Pour l’auteur, la musique locale est comme un vrai miroir de la Polynésie, de son histoire, notamment coloniale. Pour le chercheur, la transformation de la musique accompagne la transformation de la société au fil des années. Car effectivement, que ce soit dans les paroles des chansons – avec l’utilisation très fréquente du mot fenua, révélateur de l’attachement des Polynésiens à la terre –, ou dans les instruments de musique traditionnels comme le ukulele et le vivo ou plus récemment comme les synthétiseurs et la guitare, la musique locale incarne à elle seule la Polynésie, son métissage, son passé et son présent. Elle se transforme au fil des années accompagnant la société, aidant à la transmission par l’oralité. « Les Polynésiens reprennent de vieux classiques de Cabrel, de Dalida comme Besame mucho, ou de Tino Rossi en les transformant en ‘made in fenua’ avec des paroles en reo, en ajoutant du ukulele. En réalité, ils
s’approprient ces chansons oubliant même qu’elles ne sont pas d’eux au départ », relève l’auteur.

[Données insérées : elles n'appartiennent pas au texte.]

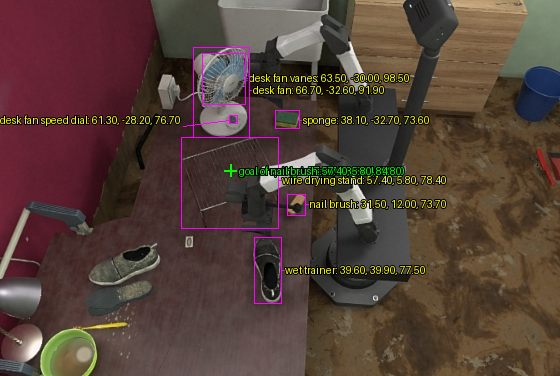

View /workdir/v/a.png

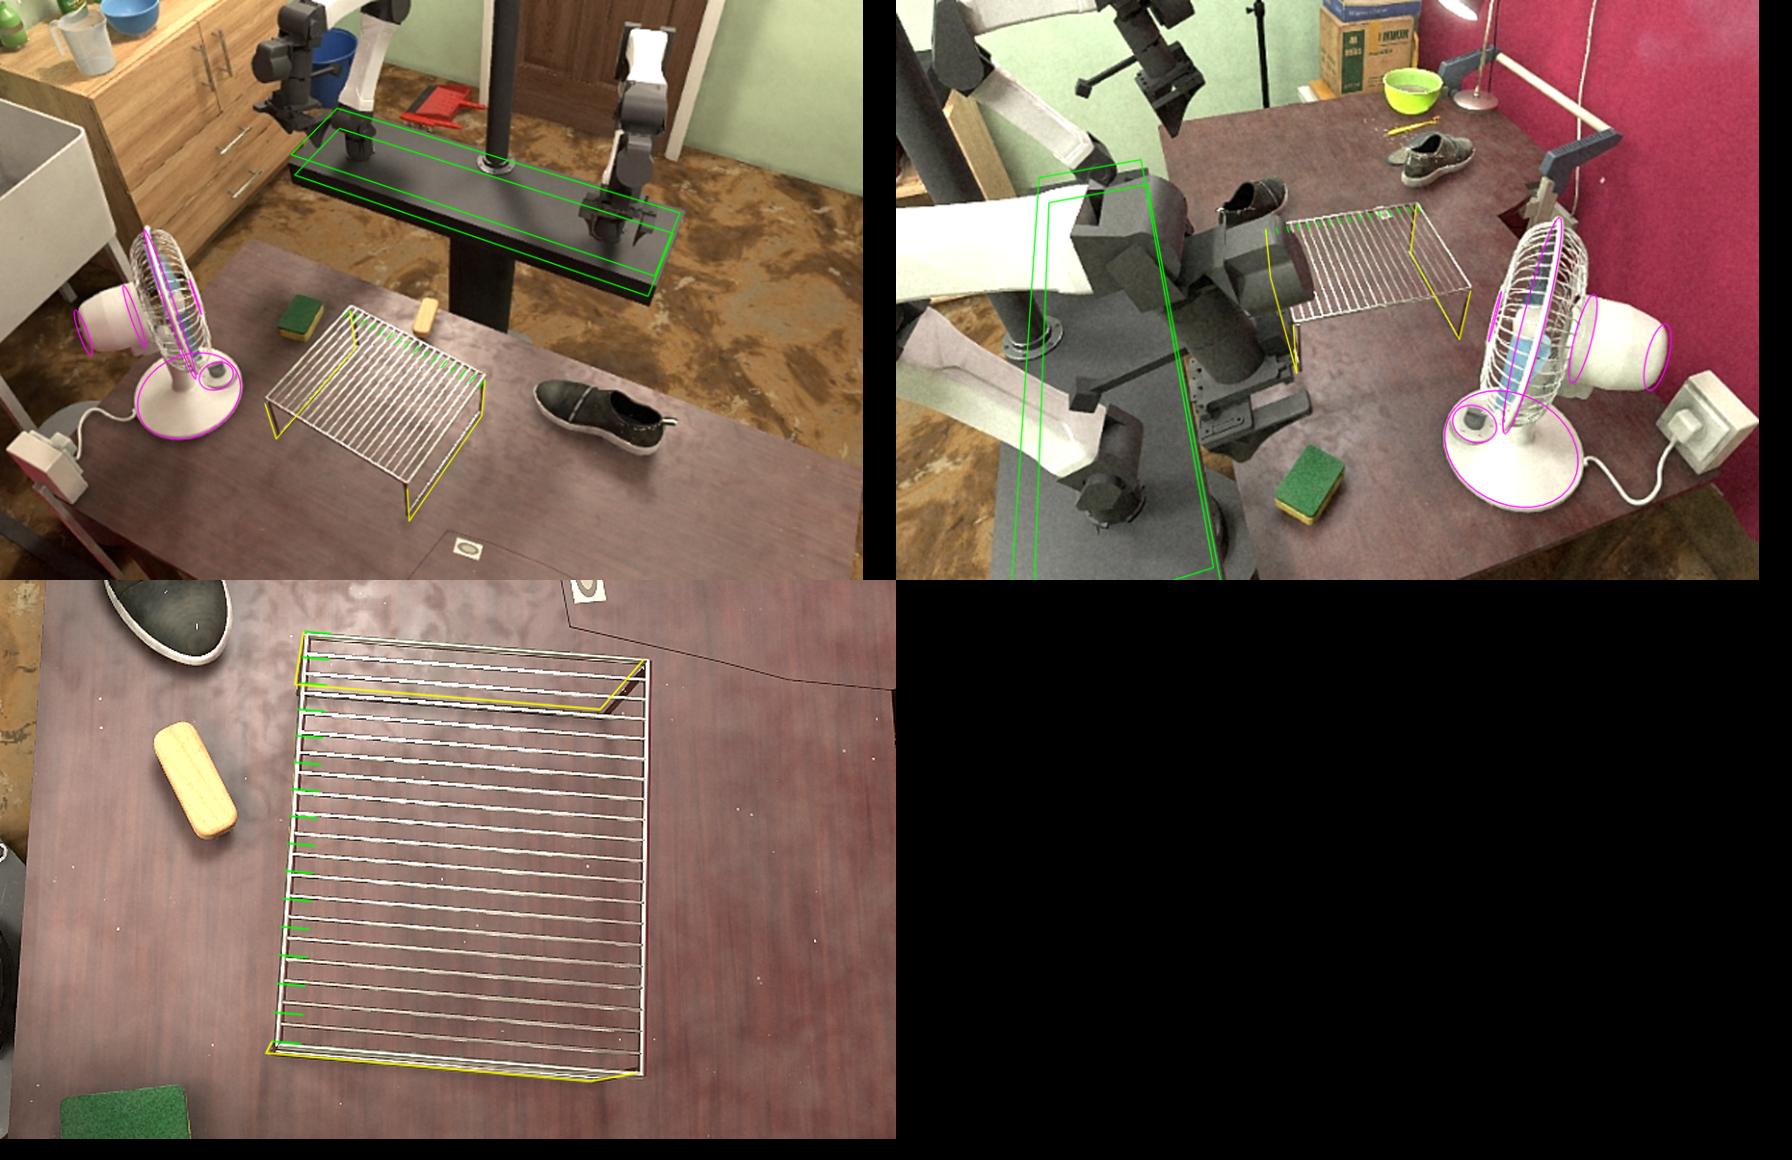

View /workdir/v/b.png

Si Ernest Sin Chan aborde donc dans son essai de nombreux aspects passés et présents de la musique locale et son influence omniprésente dans la société, il s’attache aussi à montrer à quel point l’une des institutions de la Polynésie est absolument vitale pour la population : la bringue. « La bringue est sacrée, vitale pour les Polynésiens. Elle est le marqueur le plus puissant de l’identité l’âme mā’ohi. Chaque Polynésien est chanteur, danseur, musicien. La bringue
contribue au bien-être social, sans elle la société mā’ohi aurait du mal à survivre et pourrait mourir », note l’essayiste.